Sin embargo, había una cosa que no llegaba a comprender: con extrema prudencia, le consulté a mi marido:
—¿Por qué Nelson y su abogado insisten tanto en esa mujer? ¿Qué esperan obtener de ella? Me parece que les resultaría perjudicial en lugar de ayudarles…
Jimmy se encogió de hombros.
—Supongo que habrán imaginado algún medio de sacarle provecho. Quizá aún guardan un as en la manga. No lo sé. No puedo adivinar lo que piensan cerebros tortuosos como el de ese delincuente y su abogado.

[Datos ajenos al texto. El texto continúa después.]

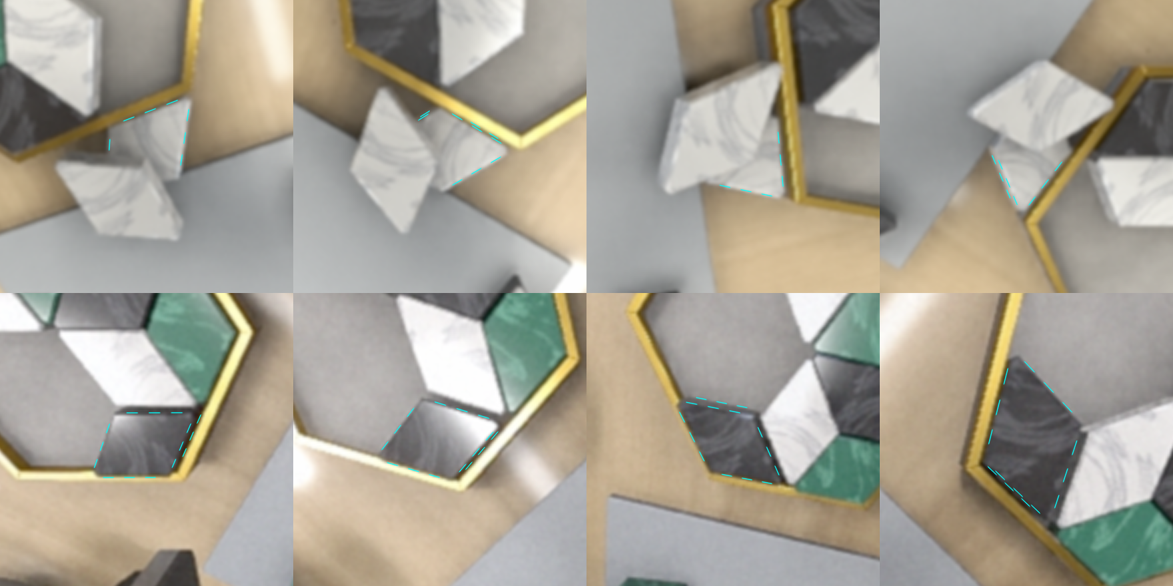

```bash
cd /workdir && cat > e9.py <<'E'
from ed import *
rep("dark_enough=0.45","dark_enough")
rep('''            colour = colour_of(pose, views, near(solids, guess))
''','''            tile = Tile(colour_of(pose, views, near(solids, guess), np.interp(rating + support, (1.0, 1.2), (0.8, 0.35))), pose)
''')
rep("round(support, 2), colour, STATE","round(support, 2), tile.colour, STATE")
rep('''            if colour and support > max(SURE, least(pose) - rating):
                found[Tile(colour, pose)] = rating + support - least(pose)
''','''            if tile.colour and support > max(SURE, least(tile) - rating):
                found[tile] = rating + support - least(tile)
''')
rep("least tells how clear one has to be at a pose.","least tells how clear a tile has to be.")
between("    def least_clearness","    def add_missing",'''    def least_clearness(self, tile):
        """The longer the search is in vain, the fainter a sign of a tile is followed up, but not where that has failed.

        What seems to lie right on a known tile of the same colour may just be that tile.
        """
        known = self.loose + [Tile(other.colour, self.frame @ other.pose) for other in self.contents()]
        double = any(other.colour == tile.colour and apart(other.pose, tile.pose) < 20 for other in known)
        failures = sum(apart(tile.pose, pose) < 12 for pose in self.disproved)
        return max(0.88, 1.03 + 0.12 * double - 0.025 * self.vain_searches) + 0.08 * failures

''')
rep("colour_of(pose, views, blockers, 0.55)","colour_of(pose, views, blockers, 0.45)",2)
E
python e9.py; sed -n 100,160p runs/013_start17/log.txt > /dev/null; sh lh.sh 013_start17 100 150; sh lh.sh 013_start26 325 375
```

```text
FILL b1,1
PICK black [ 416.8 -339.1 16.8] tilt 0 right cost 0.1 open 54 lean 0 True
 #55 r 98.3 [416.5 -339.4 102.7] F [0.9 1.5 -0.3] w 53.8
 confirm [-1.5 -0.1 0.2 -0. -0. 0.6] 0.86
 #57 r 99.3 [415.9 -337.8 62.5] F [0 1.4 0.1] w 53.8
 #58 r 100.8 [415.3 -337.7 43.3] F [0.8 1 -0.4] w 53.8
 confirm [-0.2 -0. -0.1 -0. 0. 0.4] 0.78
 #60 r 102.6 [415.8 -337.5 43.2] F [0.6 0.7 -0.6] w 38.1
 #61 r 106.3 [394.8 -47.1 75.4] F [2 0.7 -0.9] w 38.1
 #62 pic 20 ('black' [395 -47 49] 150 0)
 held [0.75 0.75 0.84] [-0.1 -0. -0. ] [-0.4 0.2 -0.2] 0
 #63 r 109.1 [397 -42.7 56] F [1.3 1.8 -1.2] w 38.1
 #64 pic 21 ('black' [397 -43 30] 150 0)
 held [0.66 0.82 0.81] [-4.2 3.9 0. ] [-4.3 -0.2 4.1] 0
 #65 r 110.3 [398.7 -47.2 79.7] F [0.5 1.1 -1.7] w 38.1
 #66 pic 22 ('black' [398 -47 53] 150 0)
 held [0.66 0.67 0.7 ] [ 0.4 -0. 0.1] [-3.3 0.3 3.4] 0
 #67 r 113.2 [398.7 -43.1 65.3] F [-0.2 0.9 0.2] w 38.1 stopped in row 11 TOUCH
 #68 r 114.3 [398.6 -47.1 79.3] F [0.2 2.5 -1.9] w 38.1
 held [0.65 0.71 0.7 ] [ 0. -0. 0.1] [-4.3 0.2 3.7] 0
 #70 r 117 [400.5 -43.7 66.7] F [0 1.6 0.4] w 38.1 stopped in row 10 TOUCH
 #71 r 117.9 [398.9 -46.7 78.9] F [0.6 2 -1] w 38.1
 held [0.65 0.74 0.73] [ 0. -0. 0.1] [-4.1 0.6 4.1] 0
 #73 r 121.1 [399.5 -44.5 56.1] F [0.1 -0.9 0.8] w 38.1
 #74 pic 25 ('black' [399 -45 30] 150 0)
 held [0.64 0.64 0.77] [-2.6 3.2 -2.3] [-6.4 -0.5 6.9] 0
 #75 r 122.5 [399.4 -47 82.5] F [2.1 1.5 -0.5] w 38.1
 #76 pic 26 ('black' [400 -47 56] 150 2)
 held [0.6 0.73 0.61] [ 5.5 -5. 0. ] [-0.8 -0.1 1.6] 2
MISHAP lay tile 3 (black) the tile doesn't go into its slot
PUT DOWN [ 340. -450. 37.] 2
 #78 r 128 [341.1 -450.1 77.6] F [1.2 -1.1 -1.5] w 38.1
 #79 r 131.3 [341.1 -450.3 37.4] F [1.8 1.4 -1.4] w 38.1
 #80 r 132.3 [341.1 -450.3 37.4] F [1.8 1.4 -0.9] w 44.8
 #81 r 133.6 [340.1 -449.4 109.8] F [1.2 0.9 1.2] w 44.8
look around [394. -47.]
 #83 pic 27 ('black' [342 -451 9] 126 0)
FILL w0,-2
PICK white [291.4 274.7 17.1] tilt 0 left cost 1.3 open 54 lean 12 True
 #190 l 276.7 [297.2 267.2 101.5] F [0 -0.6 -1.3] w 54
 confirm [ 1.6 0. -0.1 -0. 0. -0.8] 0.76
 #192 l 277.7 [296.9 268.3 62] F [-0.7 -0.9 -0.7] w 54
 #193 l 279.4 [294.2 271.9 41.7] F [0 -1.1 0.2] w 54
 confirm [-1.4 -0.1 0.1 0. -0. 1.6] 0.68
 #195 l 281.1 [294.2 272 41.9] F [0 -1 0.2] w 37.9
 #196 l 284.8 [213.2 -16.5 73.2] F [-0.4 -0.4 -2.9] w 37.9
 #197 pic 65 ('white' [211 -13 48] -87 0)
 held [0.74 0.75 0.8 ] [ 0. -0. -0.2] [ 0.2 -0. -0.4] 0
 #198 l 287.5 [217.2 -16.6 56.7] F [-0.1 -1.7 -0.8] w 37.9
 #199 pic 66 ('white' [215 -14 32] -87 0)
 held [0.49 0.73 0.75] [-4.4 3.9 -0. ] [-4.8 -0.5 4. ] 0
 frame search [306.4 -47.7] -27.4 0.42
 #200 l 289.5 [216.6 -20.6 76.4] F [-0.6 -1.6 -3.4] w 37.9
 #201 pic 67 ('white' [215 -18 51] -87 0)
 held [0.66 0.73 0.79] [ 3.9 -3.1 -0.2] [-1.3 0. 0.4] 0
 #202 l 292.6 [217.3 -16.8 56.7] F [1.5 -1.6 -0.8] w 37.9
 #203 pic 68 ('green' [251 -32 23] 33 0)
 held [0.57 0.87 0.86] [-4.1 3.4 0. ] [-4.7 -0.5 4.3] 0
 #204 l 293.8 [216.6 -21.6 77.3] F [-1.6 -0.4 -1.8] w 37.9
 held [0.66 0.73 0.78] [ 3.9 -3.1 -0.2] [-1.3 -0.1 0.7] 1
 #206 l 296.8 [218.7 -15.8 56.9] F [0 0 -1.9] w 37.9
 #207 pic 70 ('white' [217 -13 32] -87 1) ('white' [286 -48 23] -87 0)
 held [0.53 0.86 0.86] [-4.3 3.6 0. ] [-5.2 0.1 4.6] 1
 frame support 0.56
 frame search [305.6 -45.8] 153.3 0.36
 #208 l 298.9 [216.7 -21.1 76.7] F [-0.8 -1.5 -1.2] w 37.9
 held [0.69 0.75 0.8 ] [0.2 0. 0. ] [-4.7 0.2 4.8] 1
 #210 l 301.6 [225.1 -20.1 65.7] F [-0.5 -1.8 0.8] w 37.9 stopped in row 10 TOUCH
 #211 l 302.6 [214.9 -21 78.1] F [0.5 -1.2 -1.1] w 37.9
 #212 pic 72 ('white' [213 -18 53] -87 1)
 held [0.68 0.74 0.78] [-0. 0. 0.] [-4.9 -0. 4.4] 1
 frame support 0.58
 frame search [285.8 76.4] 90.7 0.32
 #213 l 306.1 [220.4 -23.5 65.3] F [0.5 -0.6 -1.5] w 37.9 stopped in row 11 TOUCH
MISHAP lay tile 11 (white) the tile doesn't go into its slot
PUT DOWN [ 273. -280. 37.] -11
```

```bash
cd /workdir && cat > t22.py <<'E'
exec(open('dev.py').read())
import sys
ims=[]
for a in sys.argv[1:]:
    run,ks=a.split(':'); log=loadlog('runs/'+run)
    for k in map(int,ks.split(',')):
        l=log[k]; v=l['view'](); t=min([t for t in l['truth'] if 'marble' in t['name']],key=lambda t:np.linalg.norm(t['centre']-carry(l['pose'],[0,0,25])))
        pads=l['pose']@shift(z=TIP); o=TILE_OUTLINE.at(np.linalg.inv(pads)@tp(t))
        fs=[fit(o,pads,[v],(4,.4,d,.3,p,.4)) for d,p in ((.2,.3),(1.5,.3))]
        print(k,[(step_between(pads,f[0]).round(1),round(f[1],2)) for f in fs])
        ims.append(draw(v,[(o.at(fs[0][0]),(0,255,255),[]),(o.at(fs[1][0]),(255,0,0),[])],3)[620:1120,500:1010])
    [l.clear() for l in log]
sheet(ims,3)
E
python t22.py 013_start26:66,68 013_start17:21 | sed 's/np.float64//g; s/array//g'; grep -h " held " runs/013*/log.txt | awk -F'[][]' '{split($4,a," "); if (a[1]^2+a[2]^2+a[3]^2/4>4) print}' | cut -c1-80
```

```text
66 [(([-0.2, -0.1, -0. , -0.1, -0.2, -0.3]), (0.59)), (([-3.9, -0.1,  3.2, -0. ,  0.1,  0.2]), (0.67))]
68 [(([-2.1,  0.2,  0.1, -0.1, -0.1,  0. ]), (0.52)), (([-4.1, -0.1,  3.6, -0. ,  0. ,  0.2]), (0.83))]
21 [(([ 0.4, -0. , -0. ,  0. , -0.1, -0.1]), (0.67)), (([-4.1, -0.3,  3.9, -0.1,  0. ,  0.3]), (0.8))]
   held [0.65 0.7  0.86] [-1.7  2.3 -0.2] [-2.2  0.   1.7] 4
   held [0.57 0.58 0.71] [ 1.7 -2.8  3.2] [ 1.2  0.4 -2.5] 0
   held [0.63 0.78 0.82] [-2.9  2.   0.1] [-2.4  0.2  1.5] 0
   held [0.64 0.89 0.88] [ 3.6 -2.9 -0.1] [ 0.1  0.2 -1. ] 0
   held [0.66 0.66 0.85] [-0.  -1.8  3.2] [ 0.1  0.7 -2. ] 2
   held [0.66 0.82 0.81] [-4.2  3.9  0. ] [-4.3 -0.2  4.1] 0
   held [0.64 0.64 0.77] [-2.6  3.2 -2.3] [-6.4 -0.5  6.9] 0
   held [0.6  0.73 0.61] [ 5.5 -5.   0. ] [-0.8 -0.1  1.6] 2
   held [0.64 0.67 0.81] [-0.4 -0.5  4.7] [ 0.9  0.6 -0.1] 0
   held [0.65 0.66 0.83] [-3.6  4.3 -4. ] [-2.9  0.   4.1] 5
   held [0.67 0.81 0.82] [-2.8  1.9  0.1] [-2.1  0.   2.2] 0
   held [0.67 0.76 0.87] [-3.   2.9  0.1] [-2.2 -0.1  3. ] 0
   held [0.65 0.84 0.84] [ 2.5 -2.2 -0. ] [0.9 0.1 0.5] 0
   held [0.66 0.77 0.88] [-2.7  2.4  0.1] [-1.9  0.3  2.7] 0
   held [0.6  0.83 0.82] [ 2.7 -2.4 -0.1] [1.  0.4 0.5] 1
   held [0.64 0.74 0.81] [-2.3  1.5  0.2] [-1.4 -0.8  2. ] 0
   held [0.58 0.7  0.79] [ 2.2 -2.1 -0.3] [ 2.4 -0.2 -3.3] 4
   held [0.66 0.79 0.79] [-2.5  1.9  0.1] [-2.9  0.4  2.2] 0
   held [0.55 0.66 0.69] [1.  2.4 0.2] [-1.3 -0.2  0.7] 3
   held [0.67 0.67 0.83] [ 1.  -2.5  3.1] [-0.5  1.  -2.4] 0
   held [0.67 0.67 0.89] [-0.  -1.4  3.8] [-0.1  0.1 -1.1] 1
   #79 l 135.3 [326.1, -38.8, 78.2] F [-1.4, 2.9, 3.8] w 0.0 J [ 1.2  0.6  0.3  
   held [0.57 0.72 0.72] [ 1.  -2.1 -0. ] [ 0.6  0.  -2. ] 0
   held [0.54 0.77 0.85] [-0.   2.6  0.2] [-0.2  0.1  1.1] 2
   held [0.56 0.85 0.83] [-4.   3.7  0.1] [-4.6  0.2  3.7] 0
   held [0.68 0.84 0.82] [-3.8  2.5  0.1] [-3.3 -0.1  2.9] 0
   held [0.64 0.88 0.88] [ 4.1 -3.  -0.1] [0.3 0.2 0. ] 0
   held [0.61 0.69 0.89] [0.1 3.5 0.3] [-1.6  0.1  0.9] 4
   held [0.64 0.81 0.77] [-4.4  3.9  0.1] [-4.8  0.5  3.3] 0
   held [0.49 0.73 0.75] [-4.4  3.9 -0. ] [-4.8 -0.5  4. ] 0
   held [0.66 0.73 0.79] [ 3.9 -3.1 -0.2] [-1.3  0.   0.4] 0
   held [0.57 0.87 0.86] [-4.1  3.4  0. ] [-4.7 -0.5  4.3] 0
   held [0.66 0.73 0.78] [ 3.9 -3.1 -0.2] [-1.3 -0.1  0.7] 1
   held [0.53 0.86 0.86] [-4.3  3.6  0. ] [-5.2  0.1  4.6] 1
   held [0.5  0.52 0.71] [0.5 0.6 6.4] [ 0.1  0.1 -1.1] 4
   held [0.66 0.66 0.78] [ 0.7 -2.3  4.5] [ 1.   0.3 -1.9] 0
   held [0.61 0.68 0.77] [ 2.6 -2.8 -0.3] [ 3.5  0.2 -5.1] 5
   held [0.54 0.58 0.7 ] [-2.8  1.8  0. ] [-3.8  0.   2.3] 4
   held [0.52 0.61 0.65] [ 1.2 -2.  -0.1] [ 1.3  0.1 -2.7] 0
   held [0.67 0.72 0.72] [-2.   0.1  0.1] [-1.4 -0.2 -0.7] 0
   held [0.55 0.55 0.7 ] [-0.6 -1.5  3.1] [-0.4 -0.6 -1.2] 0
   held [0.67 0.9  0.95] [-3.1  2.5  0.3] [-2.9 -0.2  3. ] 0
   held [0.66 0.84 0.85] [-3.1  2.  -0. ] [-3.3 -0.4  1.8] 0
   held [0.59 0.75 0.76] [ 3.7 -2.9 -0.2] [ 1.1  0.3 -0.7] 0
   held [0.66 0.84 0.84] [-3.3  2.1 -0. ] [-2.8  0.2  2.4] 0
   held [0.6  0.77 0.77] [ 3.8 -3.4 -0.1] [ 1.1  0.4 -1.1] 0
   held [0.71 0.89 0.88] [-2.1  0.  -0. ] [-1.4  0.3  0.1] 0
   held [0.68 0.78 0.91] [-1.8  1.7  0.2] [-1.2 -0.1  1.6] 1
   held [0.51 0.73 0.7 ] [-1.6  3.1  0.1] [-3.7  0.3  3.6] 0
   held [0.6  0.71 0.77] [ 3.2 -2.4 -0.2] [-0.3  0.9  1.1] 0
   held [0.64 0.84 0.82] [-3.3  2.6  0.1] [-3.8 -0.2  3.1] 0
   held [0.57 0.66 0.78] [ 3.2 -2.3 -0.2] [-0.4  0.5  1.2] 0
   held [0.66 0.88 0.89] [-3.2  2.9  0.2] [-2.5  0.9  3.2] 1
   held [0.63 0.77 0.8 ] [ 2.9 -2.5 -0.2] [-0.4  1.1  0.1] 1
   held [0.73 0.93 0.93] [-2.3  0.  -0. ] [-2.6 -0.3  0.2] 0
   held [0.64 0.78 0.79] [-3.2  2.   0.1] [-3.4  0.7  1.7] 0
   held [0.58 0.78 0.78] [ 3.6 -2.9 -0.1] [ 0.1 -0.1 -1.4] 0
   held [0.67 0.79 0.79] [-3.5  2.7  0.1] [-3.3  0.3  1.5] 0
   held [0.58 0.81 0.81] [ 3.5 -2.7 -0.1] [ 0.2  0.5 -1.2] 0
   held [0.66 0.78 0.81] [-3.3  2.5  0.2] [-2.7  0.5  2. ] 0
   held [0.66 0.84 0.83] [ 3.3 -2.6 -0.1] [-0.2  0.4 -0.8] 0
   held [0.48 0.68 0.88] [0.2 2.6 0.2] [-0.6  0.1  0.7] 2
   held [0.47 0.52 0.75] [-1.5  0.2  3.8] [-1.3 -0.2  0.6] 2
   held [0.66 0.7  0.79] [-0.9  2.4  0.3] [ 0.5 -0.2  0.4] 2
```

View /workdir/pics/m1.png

Con un gesto de disgusto apartó el periódico, como si el proceso ya no le interesara. De pronto, añadió:
—Si tal mujer existe, cosa bastante probable, es tonta. Debió de habérselo contado a su marido en lugar de mezclarse en este asunto.
Con el corazón en un puño, pensé que esto era muy fácil decirlo.
—Quizá el miedo la obligó a comportarse de este modo —respondí—. Miedo a que su marido no creyera lo que le contaba o a que sospechara de ella…
Jimmy se puso en pie, mirándome con cierta conmiseración, como si también a mí me juzgara tonta.
—Un marido digno de este nombre —afirmó mientras se encaminaba a la habitación vecina— lo comprende todo y lo perdona todo. Sabe encontrar el medio de proteger constantemente a su esposa. Incluso sin decírselo.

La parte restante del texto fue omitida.